At the end of the seminar the Premier did ask for assistance and this, of course, had to be put off for more discussion.

Back in North Bay I didn't wait passively. Entertainment was very important to my cause. My next set of films dealt with people doing what was right. I had signed up the Beatles in 1960 and used them in some of the British movies we made. When they started to become popular, they were encouraged to tour North America. Ed Sullivan got them first one more time, as he had Elvis, Roy Orbison and many other artists that were contracted to my company.

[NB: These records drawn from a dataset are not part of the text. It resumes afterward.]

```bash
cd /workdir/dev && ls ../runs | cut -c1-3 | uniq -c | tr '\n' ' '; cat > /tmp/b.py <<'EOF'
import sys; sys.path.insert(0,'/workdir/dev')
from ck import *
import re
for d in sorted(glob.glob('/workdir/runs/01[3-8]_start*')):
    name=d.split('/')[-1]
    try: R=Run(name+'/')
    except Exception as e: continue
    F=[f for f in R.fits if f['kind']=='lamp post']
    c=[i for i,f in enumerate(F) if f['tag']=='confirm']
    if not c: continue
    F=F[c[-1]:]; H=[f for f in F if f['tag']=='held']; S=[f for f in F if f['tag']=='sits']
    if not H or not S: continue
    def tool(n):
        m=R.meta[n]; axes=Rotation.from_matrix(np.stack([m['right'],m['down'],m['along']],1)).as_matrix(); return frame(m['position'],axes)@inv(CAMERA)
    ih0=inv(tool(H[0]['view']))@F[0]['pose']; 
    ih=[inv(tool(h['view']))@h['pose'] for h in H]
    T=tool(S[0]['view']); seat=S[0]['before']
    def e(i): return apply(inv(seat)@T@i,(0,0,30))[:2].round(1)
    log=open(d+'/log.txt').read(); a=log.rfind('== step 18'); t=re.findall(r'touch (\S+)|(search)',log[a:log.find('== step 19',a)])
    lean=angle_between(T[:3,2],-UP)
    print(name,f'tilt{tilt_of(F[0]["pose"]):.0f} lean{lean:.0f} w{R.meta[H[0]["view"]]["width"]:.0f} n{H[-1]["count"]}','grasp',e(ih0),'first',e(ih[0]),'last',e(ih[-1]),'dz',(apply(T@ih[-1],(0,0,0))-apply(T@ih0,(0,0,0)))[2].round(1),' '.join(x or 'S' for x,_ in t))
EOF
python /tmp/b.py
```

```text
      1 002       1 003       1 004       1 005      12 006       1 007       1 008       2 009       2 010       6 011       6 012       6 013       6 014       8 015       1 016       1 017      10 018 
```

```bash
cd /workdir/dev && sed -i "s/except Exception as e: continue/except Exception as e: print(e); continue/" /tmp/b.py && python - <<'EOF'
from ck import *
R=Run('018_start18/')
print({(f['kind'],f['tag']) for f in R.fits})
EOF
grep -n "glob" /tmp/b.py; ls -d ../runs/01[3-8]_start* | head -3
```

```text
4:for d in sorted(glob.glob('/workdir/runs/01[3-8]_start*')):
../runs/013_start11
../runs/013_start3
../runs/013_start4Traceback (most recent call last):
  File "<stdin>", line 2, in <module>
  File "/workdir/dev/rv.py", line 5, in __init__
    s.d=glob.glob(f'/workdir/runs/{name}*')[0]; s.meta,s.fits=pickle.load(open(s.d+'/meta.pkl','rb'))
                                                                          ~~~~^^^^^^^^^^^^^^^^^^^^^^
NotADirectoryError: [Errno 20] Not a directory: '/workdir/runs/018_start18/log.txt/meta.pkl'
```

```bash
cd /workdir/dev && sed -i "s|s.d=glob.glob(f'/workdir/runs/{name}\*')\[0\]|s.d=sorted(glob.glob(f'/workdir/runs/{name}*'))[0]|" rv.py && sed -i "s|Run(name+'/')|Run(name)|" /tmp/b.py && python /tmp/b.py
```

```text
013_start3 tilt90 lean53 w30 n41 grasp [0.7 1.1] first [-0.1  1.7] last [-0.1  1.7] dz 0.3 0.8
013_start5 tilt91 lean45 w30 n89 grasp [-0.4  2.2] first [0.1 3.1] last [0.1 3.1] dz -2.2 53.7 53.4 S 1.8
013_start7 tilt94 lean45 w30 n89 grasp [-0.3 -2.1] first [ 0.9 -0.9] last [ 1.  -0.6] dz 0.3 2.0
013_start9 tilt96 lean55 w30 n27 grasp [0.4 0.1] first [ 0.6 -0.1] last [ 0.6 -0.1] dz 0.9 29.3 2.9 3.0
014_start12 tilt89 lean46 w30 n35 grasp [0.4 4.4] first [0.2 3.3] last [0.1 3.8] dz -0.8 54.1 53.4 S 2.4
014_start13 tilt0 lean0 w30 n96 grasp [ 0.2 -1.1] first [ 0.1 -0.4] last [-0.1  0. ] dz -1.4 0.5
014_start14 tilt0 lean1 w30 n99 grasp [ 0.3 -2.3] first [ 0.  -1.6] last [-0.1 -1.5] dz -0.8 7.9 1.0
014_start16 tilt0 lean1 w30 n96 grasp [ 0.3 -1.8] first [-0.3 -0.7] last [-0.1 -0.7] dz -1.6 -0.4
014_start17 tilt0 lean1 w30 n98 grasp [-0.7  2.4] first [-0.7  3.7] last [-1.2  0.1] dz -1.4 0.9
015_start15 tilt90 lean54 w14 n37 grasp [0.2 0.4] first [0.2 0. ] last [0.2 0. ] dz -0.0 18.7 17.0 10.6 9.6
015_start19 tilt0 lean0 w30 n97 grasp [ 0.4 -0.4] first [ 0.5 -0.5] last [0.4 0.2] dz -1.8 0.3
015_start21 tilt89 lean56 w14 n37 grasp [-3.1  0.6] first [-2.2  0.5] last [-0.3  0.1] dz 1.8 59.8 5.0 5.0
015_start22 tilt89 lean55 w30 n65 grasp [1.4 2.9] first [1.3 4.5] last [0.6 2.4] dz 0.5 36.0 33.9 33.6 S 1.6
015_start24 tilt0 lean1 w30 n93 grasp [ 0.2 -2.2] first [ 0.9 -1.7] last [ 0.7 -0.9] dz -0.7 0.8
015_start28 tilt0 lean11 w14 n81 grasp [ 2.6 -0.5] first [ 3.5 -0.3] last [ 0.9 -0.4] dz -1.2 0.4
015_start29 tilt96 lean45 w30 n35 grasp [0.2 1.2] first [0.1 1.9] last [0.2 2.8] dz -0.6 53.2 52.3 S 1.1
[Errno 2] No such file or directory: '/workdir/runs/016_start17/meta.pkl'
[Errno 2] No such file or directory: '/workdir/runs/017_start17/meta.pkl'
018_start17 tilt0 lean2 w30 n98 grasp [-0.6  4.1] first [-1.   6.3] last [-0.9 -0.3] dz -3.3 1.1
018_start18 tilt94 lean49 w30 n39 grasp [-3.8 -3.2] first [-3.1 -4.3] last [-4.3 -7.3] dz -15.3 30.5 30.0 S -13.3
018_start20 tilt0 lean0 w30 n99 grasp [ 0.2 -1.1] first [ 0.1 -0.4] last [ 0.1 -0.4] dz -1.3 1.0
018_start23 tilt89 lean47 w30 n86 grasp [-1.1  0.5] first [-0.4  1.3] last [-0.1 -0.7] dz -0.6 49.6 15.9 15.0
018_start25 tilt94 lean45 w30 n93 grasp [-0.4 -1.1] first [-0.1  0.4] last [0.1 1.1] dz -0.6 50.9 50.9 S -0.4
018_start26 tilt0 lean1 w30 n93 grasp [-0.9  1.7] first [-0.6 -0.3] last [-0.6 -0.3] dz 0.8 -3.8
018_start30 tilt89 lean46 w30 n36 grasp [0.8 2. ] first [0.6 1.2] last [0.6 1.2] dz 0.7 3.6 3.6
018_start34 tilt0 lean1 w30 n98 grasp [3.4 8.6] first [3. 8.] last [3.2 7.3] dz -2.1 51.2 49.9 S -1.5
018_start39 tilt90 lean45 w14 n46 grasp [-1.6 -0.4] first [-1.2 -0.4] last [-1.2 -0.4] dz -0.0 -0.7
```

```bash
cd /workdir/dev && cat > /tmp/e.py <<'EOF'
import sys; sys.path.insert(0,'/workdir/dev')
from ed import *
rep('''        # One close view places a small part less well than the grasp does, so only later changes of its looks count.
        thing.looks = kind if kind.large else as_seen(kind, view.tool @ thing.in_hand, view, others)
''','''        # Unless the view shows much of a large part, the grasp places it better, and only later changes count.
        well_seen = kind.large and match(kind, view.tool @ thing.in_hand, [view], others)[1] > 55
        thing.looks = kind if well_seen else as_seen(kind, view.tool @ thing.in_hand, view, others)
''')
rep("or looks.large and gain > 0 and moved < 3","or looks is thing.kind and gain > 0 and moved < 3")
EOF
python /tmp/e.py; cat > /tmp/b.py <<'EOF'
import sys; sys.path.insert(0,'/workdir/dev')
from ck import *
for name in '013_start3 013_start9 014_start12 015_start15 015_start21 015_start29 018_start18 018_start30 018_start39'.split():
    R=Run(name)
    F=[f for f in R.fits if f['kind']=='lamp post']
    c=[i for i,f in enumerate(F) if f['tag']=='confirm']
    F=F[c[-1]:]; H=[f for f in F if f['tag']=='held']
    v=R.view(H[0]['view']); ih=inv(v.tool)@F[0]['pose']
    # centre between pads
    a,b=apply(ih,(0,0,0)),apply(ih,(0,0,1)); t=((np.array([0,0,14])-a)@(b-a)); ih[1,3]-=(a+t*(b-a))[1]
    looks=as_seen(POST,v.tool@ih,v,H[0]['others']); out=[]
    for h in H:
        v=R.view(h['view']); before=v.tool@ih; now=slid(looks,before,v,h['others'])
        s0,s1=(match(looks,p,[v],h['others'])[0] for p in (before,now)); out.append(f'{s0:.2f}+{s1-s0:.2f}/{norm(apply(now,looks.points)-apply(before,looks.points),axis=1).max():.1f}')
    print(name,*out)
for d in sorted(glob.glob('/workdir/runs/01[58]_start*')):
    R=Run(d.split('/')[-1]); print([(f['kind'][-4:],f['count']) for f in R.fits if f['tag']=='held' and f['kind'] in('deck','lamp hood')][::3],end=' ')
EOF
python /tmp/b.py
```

Films were made where it took cooperation to head off a disaster and the boogieman was always some fanatic who had no concept of what was right for his country. 'The Godfather, Part II', was done in the United States, as was 'West Side Story'. The music was remembered but I had to find talented people to work with what I could recall. Both of these were altered to show at least some cooperation.

'M.A.S.H' was done on location in South Korea and revolved around all the nationalities that fought. Much of the dialogue was in English but some was done in the local dialect for authenticity. I did my best to play the war as the enemy and not any particular race.

'The Sound of Music' was done in both Germanys, with a part of the singing done in German, English and one song even in Italian. Mario, Maria, Libra and Rita Leone had minor parts in the movie and had to go on location to do them.

'My Fair Lady' was done in the United Kingdom. There was even a small part for Sir Camm, even though I had to force him into it. To be truthful, he didn't fight too hard. 'Love Story' was done in Italy and the music was a mixture of Italian and English. The music was not the same but just as good. 'The Raiders of the Lost Ark' was done in Russia, Brazil and The United States. 'Close Encounters of the Third Kind' was done in France and Switzerland but again I had the film shot in different languages.

I didn't have any anti heroes, except perhaps what could be said for the Godfather one and two. Physical conflict, too, was kept to a minimal amount. I remembered all the violence on TV when I was growing up and saw its effect on the children of the world. This could be substantiated by seeing the various films from around the world and then seeing how violent the youth were after a few years of watching them. Westerns were popular and these, too, had to be toned down. The viewers even got a dose of reality when I showed how we had treated the aborigines.